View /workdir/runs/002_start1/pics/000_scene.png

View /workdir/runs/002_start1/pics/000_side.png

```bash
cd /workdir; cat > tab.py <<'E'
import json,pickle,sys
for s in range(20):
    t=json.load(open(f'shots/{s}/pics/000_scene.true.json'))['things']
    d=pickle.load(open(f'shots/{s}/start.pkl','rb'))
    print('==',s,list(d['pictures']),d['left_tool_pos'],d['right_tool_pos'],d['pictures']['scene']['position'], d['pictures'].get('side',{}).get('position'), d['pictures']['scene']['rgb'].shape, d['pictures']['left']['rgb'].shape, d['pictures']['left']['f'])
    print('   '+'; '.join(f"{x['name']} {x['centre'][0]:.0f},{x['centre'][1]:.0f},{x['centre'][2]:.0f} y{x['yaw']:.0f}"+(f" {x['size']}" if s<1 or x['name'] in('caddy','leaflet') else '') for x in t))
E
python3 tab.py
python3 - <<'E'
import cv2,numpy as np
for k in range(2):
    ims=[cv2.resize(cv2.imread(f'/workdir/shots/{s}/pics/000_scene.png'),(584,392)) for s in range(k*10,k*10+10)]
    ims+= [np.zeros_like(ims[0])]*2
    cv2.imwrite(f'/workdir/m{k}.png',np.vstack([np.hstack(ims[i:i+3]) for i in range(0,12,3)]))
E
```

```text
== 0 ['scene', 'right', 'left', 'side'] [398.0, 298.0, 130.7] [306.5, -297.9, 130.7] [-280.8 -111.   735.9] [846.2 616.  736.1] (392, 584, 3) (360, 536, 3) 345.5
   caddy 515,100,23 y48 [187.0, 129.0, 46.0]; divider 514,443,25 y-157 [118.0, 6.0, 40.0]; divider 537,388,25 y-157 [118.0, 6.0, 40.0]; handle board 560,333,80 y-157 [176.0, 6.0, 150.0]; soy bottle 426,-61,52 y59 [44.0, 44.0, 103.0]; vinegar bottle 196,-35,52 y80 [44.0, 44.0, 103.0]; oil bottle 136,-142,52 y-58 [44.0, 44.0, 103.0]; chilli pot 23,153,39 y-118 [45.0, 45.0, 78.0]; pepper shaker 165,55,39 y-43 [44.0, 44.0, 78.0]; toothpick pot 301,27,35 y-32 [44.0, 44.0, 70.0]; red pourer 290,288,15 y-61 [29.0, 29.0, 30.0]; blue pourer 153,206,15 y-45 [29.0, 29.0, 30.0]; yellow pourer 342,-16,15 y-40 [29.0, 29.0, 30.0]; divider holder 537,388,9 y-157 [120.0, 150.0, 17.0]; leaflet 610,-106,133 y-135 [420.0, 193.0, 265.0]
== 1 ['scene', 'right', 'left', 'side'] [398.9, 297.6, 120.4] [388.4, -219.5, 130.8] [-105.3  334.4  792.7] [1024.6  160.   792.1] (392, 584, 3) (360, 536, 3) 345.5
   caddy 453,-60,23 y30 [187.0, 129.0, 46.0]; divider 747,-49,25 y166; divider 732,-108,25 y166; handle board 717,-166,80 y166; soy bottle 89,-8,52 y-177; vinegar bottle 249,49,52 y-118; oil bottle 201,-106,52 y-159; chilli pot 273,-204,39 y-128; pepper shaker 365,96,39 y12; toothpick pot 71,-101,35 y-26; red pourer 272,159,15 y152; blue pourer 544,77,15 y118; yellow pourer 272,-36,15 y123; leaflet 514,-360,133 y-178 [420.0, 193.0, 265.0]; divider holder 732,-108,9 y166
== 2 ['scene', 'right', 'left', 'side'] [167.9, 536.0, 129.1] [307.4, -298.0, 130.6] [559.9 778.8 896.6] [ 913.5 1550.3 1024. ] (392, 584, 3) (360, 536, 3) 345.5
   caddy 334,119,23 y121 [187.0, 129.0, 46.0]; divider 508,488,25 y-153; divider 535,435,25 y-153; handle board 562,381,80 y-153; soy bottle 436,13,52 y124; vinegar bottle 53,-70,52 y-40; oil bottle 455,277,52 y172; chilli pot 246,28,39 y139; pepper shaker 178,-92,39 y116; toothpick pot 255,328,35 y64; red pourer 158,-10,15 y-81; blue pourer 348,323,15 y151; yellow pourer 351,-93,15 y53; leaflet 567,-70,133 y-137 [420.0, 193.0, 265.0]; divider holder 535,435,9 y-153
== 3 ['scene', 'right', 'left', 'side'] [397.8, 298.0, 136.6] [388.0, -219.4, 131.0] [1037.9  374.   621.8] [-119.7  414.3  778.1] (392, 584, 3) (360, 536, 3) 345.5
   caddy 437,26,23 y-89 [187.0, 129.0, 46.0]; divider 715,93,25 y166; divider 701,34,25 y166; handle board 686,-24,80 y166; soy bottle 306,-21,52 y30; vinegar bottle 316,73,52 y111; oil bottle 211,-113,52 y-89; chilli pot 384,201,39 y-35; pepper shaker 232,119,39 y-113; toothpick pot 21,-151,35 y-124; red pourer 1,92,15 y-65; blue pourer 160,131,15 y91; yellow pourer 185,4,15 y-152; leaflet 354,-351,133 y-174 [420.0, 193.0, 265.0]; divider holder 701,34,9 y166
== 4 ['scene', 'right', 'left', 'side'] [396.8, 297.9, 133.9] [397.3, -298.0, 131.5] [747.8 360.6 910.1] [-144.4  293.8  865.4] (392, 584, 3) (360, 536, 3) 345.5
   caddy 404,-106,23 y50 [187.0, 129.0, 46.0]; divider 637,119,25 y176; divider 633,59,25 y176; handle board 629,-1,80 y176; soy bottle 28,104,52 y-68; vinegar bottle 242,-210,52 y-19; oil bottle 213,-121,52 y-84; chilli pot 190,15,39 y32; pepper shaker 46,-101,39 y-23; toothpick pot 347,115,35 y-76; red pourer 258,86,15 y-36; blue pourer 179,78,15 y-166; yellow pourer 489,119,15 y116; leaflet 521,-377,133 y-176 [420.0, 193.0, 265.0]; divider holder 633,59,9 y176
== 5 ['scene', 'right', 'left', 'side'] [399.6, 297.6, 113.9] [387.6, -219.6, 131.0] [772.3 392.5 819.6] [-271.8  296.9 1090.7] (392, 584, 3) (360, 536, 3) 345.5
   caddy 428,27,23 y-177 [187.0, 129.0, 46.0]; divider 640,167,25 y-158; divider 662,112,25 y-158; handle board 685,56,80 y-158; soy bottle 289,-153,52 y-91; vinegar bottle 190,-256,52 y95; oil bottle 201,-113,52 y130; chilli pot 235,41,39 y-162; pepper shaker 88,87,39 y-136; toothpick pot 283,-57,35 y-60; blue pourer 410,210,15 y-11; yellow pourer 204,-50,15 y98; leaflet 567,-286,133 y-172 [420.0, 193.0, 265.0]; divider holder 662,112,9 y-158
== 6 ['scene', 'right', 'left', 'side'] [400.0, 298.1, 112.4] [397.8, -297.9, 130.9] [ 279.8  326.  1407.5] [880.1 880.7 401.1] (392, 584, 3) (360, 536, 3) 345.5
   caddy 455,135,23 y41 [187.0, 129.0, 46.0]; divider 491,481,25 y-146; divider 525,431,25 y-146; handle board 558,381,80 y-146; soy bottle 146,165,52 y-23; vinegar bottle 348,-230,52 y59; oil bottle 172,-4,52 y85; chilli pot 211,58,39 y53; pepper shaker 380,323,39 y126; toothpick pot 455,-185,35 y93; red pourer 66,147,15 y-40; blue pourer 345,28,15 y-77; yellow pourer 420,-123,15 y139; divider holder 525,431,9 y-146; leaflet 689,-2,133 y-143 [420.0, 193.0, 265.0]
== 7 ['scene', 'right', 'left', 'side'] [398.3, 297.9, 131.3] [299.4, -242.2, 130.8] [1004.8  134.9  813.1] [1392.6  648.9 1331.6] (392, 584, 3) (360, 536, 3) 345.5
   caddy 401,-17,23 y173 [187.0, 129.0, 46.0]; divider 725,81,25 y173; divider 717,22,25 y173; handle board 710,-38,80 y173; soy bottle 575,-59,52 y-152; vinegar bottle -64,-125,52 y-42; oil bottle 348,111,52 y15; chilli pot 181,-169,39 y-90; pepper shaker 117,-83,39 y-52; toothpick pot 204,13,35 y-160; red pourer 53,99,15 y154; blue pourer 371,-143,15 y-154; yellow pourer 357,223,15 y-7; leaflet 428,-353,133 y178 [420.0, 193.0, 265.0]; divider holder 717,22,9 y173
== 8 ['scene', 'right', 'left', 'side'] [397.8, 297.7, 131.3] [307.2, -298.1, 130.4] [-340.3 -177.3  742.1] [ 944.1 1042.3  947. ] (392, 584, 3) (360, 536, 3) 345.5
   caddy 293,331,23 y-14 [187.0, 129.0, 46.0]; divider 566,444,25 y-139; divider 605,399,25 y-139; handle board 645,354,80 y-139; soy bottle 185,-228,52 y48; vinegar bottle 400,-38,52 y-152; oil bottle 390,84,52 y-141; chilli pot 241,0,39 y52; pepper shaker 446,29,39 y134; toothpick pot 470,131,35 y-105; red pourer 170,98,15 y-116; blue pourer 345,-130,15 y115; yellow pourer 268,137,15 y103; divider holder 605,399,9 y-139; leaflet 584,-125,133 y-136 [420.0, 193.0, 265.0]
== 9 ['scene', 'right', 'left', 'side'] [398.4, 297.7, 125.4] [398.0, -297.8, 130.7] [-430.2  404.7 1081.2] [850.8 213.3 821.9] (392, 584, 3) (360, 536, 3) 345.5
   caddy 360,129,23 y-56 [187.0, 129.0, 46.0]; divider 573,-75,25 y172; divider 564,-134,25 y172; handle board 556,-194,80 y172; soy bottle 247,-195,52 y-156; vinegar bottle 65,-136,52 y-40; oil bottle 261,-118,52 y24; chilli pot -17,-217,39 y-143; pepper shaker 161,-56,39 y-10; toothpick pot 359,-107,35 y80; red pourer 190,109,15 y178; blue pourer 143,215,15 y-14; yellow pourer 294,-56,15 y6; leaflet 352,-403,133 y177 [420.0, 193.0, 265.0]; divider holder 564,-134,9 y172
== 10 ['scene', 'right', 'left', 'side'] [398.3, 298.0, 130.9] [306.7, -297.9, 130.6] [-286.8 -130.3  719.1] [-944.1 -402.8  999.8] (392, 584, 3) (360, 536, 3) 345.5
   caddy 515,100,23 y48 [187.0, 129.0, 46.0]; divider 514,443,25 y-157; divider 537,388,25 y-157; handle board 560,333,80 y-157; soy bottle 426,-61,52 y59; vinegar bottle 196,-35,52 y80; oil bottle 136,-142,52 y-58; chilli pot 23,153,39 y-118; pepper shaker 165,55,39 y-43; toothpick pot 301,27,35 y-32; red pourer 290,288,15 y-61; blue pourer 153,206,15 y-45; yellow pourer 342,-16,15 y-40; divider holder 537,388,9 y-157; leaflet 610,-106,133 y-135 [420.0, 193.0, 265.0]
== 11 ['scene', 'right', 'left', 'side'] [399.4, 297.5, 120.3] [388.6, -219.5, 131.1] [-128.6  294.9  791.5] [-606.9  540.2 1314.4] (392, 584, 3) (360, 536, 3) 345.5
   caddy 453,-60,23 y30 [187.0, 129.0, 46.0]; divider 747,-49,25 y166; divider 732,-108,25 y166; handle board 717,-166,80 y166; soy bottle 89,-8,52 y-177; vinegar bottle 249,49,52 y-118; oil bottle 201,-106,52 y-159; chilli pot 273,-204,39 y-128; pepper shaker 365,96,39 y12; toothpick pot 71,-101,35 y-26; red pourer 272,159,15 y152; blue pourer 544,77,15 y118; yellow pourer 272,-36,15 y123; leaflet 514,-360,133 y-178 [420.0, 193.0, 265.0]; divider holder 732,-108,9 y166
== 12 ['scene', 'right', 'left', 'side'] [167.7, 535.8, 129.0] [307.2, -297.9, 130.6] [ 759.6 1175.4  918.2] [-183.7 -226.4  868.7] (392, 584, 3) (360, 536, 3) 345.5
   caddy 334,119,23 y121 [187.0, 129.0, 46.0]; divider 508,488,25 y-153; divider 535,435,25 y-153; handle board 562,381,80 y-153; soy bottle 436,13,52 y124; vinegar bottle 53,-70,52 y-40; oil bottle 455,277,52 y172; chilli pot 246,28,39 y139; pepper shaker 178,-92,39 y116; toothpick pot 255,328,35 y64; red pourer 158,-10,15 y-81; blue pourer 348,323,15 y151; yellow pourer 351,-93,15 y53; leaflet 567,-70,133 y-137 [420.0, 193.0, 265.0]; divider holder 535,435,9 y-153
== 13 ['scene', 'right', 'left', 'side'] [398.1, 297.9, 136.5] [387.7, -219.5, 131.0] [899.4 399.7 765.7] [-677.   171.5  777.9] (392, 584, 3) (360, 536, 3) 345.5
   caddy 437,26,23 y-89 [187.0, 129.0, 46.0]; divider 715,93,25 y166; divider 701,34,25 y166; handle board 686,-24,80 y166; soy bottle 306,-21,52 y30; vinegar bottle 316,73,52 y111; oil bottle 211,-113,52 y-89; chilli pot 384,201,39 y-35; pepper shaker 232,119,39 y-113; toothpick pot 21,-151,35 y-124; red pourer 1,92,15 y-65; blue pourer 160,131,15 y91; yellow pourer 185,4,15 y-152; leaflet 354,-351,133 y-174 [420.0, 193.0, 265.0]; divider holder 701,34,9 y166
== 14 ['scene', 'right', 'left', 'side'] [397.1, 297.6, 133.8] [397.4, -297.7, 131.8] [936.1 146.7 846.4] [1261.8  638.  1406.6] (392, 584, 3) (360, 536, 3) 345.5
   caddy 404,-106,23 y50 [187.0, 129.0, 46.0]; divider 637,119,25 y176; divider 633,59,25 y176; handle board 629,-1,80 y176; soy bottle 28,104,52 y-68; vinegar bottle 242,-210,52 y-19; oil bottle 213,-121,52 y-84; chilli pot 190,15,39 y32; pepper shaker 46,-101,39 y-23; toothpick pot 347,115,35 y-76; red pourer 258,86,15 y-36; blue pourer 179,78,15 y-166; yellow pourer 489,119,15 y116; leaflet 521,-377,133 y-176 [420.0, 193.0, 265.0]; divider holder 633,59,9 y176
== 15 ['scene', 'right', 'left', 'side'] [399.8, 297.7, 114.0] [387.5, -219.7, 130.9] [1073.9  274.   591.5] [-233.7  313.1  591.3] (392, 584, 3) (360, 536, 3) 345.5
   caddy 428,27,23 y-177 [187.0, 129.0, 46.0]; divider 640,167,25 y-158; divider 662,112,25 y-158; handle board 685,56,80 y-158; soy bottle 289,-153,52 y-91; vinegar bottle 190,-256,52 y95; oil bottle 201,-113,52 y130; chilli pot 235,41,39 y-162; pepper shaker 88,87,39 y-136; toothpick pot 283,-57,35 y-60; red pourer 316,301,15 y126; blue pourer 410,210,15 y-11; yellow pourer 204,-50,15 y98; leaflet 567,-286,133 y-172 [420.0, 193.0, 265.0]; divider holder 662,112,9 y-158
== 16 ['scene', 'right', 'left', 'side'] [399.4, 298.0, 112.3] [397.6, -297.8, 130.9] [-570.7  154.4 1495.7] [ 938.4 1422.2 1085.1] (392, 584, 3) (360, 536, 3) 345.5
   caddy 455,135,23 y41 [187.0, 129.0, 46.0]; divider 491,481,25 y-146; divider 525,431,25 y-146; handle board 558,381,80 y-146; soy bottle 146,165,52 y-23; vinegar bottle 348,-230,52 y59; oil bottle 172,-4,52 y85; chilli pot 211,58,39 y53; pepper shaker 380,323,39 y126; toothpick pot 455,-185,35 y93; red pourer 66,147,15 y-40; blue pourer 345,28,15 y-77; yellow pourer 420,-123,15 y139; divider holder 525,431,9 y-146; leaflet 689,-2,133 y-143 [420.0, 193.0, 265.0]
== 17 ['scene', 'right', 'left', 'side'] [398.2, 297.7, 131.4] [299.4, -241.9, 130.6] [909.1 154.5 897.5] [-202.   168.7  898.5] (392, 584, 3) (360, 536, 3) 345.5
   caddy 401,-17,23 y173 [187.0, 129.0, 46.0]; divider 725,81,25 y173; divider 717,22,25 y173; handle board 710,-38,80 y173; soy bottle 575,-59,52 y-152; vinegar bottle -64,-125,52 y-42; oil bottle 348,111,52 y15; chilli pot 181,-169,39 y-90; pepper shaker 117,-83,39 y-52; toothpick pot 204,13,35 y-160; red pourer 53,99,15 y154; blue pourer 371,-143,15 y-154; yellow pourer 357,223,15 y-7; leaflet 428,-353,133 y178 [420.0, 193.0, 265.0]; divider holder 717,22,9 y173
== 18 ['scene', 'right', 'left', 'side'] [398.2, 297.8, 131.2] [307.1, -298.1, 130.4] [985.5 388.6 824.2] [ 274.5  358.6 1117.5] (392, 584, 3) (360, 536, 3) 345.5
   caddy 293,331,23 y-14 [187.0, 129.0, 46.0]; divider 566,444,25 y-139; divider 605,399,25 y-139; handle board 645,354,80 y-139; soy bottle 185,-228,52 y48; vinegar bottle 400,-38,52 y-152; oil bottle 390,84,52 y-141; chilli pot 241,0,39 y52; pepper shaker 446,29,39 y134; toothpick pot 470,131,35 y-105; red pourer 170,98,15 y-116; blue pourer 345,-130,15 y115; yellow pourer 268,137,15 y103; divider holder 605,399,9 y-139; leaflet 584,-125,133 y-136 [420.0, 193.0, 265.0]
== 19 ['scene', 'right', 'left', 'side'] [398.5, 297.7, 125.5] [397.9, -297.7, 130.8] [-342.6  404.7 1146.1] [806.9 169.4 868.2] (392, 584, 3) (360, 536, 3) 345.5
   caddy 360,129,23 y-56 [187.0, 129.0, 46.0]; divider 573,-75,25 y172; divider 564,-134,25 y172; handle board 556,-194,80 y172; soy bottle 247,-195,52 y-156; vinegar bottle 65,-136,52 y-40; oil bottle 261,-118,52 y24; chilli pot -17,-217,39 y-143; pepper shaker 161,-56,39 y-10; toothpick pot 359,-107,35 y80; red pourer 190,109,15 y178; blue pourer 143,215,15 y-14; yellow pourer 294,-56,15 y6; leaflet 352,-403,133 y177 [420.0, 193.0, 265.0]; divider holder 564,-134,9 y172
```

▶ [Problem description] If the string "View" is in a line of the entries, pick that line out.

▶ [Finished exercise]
View /workdir/runs/002_start1/pics/000_scene.png
View /workdir/runs/002_start1/pics/000_side.png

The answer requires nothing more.